И тут возникает две опции. Первая очевидна – стихи о том, как складывается новая картинка, необязательно, кстати, эстетическая, но непременно имманентная. Картинка может быть политической или социальной (точнее, претендовать на это), но политика и социальность ее не имеет никакого отношения к тем политике и социальности, что есть в мире plain people of. Здесь можно неистовствовать, говорить гадости, глупости или пошлости, но за стеклом аквариума с зеленоватой водой имманентности все это выглядит совсем по-иному, даже красиво и значительно. Плюс не забудем – перед нами описание процесса складывания, а не результат. Так что будущее есть, relax и все хорошо. Пока нет результата, никто не спросит, а процесс возведения новой картинки можно длить вечно, как тонко подметили еще позднебрежневские советники, сочинив великую формулу «совершенствование развитого социализма». Бесконечное настоящее продолженное.

Вторая опция сложнее.

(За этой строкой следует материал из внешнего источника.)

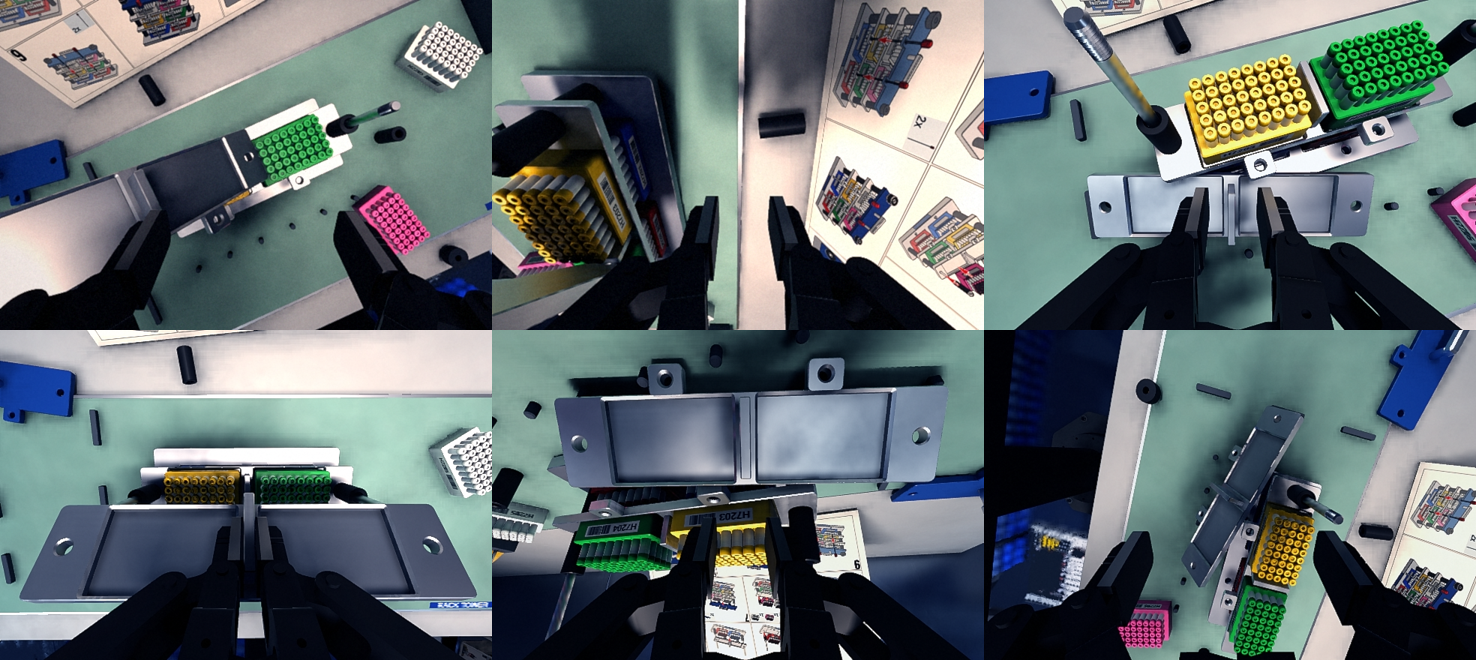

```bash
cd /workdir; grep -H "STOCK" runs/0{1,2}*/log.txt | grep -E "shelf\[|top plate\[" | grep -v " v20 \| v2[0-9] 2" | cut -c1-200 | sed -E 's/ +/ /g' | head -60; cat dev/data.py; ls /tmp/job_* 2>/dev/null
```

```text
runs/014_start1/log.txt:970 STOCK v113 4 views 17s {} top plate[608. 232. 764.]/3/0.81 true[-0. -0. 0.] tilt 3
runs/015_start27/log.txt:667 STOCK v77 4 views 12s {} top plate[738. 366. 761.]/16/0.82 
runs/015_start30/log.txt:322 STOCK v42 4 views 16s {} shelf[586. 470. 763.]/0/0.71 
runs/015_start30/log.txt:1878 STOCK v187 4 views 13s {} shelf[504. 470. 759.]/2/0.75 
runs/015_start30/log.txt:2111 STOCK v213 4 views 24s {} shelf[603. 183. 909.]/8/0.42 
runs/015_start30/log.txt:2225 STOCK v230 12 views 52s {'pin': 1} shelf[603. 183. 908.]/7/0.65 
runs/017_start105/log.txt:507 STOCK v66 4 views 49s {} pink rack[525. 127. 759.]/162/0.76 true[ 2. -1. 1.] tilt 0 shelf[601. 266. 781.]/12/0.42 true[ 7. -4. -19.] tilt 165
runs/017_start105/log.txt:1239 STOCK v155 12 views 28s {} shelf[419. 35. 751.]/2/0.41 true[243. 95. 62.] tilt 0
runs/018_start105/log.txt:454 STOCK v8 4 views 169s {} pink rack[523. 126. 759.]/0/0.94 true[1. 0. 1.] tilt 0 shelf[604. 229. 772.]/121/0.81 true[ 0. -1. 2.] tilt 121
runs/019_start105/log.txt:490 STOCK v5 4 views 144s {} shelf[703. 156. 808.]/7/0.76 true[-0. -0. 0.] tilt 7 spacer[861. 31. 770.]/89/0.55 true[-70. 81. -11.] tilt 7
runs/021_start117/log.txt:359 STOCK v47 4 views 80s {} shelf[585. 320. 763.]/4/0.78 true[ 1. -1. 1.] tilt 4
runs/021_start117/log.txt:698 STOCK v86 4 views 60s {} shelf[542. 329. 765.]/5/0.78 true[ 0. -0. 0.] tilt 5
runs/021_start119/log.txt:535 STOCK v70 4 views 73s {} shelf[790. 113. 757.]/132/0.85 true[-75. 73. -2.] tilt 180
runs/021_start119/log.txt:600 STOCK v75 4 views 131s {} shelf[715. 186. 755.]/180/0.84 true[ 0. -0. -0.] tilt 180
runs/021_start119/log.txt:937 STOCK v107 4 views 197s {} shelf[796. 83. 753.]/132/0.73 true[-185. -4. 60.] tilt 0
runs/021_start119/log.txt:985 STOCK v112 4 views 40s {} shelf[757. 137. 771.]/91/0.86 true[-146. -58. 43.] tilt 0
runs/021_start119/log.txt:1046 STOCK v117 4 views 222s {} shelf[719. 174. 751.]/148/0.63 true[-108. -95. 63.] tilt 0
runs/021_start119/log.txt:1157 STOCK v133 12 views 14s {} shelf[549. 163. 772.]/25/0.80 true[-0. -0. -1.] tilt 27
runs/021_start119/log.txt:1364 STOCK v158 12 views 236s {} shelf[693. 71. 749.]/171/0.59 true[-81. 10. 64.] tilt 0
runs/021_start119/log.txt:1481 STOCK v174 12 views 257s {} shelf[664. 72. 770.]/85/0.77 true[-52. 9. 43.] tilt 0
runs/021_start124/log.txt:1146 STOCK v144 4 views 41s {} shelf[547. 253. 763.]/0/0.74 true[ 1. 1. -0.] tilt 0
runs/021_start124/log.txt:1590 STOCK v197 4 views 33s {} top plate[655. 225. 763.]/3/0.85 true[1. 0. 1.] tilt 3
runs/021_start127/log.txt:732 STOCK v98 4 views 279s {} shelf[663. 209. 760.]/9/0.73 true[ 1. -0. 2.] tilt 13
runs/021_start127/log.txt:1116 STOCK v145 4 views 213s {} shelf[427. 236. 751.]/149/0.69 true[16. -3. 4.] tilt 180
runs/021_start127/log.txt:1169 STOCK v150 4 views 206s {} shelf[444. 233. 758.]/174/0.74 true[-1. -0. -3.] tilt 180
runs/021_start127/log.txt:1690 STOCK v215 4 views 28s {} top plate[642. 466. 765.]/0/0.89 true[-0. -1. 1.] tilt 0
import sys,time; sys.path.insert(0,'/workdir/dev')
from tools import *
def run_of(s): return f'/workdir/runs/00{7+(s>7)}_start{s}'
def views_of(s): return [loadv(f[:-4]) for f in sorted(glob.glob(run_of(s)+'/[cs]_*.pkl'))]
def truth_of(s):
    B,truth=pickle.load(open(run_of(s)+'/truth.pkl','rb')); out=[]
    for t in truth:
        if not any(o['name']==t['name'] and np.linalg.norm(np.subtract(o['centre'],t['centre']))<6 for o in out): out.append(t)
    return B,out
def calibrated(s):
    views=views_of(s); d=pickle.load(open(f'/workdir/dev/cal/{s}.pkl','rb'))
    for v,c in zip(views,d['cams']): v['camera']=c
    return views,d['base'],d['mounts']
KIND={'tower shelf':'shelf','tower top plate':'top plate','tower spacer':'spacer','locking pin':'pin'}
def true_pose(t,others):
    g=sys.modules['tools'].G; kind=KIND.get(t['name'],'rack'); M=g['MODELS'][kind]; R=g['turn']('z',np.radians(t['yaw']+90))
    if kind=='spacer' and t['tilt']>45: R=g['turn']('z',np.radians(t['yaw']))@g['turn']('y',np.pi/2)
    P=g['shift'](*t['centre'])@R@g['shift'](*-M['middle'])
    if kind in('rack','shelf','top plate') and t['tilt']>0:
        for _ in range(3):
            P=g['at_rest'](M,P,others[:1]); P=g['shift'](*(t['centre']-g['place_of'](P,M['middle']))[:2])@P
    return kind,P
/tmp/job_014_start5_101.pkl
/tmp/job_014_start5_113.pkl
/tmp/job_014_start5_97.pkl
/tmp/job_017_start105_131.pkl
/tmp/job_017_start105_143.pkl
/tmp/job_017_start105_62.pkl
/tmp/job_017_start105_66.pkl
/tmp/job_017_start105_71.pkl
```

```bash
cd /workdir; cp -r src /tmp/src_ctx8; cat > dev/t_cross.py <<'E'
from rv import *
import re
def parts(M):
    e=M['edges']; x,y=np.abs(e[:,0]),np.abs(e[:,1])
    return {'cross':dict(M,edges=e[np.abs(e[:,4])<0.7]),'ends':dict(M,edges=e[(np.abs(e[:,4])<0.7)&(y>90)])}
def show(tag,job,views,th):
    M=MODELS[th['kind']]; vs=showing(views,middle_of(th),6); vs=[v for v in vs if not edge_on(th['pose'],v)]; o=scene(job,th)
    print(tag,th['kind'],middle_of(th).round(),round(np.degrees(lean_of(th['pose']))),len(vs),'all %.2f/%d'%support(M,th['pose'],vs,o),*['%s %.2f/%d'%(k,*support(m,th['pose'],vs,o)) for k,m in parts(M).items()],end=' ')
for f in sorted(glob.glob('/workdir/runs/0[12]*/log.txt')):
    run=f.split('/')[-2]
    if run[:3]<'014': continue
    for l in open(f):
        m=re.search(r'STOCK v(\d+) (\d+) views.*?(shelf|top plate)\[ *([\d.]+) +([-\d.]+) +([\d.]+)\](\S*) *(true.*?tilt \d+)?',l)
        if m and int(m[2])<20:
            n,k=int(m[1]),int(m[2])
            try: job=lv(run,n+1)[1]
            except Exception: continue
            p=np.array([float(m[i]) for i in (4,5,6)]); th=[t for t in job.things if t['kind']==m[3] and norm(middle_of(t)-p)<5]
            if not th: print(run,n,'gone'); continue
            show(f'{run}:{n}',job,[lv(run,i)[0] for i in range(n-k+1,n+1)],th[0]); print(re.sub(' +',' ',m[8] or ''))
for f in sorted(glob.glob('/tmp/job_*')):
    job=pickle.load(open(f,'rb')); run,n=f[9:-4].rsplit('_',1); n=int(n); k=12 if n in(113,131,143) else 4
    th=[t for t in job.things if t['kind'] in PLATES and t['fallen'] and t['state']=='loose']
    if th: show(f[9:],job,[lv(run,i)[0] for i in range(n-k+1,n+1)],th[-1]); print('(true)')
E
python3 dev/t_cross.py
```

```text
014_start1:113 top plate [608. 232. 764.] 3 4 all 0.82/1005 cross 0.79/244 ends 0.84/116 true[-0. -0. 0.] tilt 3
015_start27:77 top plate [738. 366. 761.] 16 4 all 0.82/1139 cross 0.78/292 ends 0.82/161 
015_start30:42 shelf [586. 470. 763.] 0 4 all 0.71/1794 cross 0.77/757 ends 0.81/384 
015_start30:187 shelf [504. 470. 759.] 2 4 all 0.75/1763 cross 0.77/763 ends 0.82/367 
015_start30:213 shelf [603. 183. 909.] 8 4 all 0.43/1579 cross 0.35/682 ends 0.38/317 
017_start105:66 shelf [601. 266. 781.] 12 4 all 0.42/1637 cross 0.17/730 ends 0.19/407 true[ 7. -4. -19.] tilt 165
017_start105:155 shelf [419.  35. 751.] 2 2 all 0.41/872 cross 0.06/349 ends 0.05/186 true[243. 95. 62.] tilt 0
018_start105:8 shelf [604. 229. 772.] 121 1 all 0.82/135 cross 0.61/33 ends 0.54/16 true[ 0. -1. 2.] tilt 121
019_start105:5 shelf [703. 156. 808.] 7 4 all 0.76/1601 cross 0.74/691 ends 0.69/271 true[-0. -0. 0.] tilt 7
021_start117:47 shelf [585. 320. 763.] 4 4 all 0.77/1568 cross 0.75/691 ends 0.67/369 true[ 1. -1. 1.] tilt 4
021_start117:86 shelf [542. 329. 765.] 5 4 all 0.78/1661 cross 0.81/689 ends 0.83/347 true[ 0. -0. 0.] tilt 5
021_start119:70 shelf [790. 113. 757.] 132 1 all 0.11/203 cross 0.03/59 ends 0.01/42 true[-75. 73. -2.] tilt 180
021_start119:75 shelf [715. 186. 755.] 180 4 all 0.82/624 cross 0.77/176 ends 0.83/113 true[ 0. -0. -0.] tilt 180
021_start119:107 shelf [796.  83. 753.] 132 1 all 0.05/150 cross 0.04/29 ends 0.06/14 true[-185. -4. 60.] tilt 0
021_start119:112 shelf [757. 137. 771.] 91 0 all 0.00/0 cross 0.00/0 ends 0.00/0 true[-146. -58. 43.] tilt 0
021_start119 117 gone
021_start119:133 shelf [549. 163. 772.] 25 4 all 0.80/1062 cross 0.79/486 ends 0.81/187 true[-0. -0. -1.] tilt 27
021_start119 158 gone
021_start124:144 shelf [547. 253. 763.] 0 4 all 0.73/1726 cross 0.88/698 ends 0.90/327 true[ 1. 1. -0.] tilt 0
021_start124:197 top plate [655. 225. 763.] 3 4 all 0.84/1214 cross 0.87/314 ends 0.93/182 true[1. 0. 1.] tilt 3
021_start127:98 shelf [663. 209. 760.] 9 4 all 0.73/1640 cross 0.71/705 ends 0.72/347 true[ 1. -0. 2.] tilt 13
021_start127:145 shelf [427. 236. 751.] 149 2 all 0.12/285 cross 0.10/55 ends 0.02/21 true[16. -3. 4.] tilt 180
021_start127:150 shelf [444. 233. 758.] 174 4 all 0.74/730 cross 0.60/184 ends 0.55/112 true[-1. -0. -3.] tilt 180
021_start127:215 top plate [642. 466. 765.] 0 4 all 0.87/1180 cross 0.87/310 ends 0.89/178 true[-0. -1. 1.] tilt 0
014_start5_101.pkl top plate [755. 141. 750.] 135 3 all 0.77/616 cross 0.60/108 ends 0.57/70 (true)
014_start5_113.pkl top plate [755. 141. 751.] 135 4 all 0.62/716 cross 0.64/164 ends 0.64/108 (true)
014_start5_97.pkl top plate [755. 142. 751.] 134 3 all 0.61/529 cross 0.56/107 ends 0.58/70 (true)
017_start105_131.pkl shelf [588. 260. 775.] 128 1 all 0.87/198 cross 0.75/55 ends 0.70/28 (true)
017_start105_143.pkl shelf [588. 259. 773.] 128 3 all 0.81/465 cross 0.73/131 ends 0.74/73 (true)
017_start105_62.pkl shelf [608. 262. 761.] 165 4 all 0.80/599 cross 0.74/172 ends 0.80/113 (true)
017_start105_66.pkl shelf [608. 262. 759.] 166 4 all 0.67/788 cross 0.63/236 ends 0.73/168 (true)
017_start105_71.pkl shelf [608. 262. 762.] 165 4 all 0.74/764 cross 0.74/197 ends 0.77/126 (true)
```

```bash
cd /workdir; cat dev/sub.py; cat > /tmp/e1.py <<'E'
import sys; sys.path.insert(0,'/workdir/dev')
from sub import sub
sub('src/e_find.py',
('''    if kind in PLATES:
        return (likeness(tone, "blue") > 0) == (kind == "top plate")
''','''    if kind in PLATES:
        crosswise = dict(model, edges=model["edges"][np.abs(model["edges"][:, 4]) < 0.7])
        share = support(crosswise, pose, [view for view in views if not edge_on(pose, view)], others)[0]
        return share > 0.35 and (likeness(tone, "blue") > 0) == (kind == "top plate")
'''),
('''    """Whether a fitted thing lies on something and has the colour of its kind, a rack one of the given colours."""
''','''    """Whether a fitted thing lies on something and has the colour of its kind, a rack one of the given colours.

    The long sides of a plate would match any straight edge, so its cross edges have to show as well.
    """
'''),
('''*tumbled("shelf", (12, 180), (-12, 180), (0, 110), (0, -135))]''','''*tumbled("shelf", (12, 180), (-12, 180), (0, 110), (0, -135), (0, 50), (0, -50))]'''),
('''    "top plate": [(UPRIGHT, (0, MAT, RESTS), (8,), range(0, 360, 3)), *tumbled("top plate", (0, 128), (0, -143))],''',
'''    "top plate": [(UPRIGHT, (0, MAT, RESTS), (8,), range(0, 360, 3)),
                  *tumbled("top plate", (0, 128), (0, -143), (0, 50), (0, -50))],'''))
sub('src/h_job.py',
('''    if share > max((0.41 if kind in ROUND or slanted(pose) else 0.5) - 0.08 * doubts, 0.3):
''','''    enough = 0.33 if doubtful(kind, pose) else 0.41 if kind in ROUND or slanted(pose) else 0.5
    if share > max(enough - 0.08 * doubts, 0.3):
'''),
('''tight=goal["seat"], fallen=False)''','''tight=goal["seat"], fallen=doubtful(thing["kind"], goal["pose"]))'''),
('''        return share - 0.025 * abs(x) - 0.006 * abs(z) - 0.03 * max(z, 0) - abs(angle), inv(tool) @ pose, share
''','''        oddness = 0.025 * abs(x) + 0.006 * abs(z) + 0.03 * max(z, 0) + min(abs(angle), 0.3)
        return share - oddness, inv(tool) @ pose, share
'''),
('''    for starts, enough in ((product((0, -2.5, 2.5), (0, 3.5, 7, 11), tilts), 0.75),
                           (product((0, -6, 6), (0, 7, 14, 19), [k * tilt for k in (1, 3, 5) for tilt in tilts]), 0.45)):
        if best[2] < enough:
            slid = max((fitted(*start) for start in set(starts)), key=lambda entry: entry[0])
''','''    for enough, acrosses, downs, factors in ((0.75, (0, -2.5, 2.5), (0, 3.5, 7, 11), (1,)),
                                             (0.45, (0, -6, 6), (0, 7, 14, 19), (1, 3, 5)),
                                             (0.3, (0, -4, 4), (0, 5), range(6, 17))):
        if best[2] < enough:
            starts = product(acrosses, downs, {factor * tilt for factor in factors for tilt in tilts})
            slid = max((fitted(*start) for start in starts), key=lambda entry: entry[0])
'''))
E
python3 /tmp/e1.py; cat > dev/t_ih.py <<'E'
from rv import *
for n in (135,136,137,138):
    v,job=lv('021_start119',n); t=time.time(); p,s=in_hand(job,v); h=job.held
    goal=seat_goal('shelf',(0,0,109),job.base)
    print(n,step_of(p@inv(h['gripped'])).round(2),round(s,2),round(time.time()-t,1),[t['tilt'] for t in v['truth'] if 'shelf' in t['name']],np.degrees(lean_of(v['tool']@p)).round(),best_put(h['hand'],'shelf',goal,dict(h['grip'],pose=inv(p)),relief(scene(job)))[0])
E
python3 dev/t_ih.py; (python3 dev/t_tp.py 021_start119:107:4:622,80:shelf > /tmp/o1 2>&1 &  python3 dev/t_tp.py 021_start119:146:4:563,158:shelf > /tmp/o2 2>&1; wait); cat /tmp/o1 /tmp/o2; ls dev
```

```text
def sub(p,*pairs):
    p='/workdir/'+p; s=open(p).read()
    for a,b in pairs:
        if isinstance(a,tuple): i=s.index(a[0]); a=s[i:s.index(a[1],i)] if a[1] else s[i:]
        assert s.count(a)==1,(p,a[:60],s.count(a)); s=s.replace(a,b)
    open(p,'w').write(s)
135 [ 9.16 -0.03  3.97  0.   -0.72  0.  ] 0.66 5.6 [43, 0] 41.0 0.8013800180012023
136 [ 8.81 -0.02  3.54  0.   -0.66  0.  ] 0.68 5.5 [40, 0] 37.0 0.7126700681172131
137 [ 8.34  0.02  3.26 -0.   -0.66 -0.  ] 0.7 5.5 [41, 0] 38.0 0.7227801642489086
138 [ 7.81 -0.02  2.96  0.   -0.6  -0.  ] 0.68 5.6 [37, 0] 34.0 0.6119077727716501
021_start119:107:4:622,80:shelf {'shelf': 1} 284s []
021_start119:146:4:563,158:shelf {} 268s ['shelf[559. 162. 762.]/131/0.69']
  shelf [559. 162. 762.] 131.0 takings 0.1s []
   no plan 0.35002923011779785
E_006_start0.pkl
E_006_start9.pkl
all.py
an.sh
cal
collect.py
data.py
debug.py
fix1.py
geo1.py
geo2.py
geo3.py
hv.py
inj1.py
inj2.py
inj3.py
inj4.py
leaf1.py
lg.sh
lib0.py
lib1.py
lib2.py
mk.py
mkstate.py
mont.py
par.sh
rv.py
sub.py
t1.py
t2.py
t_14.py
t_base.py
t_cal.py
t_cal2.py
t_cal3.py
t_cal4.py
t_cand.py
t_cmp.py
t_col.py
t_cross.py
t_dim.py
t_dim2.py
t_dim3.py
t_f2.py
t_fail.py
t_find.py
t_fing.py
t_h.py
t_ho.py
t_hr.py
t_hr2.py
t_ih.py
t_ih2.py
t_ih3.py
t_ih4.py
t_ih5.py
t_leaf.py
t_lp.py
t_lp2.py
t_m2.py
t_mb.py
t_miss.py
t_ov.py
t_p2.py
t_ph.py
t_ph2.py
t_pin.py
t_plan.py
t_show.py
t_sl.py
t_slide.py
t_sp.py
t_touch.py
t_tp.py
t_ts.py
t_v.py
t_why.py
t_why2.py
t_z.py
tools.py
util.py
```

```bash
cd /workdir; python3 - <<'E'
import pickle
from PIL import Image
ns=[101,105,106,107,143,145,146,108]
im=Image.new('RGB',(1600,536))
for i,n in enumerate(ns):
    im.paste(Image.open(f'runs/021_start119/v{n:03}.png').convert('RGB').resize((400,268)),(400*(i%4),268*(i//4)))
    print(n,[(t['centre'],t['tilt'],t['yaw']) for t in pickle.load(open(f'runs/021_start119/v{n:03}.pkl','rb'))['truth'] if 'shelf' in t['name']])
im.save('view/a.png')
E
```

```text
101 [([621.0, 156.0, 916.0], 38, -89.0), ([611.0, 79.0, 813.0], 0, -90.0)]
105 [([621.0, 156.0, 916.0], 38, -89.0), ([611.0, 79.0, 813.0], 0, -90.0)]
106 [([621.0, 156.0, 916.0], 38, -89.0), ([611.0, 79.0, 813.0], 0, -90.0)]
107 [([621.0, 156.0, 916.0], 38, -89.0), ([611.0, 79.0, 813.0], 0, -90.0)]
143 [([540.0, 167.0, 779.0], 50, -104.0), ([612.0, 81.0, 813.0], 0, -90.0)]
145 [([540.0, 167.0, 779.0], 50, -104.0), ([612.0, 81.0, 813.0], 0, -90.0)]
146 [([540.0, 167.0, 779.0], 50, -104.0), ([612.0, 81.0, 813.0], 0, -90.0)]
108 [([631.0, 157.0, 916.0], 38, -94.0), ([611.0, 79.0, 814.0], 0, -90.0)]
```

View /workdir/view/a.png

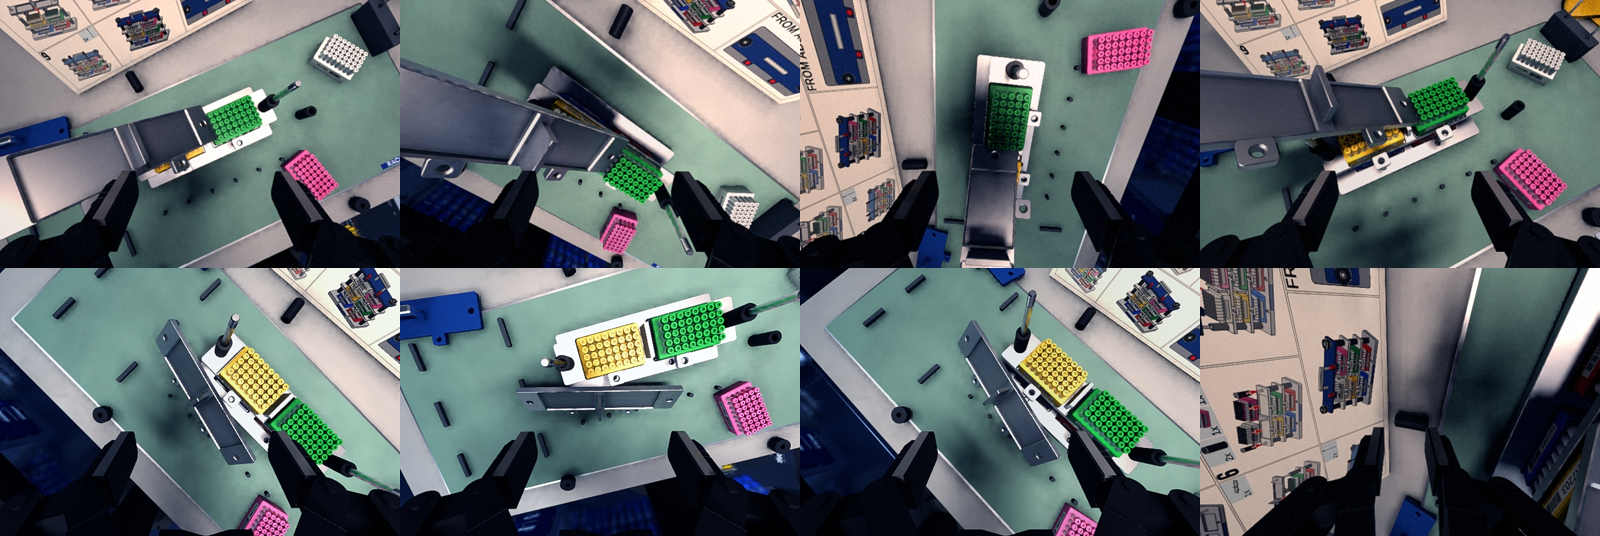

Но и почетнее, ибо она конечная — соответственно, как это ни дико сегодня звучит, может стать объектом эстетического высказывания. Ибо предполагает совершенство (от законченного совершенного вида). То есть, думать о ней интереснее, чем о первой. Она предполагает создание новой картины из дискретных точек бывших картин; но, в отличие от первой опции, здесь не стихи пишутся о процессе складывания нового, здесь новое равно стихам, а стихи – новому. Не описание, а действие. Хармсовский булыжник, которым можно разбить окно, не бумажка со стишками, в которую булыжник завернут. На кон поставлено многое, успех почти невозможен, учитывая, что:

(1) Точки, из которых составляется эта новая картина, не подлежат иерархии. То есть, не мыслятся иерархически, не предполагают классификации. И, что важно и что вытекает из вышесказанного, эти точки берутся без предыдущего контекста, они как бы не имеют истории. Эти точки – законченные вещи в себе, оттого в контакт с другими почти не вступают, чаще всего, даже отталкиваются друг от друга, как когда-то отталкивались синтетически черные икринки, произведенные в восьмидесятые в отчаянной попытке накормить plain people of USSR. Единственно, что держит их вместе – рамочки, установленные автором. Собственно, в этом его главная работа – придумать и наложить рамочку, как накладывают треугольник на прекрасные белые прохладные биллиардные шары.

(2) Ну и, конечно, никакого нарратива. И, в то же самое время, и статики нет. Динамика есть, а статики нет. Что касается нарратива, то он плох, так как неизбежно поведет туда, куда захотят точки, которые в таком случае из вещей в себе мгновенно обернутся вещами для других – и тут уж наружу полезет грязное пестрое бельишко прежних картинок, то есть, поэзии. А уж чего-чего, поэзии надо бежать со всех ног, иначе поэзию не создать, точнее – не намекнуть на нее, что ли.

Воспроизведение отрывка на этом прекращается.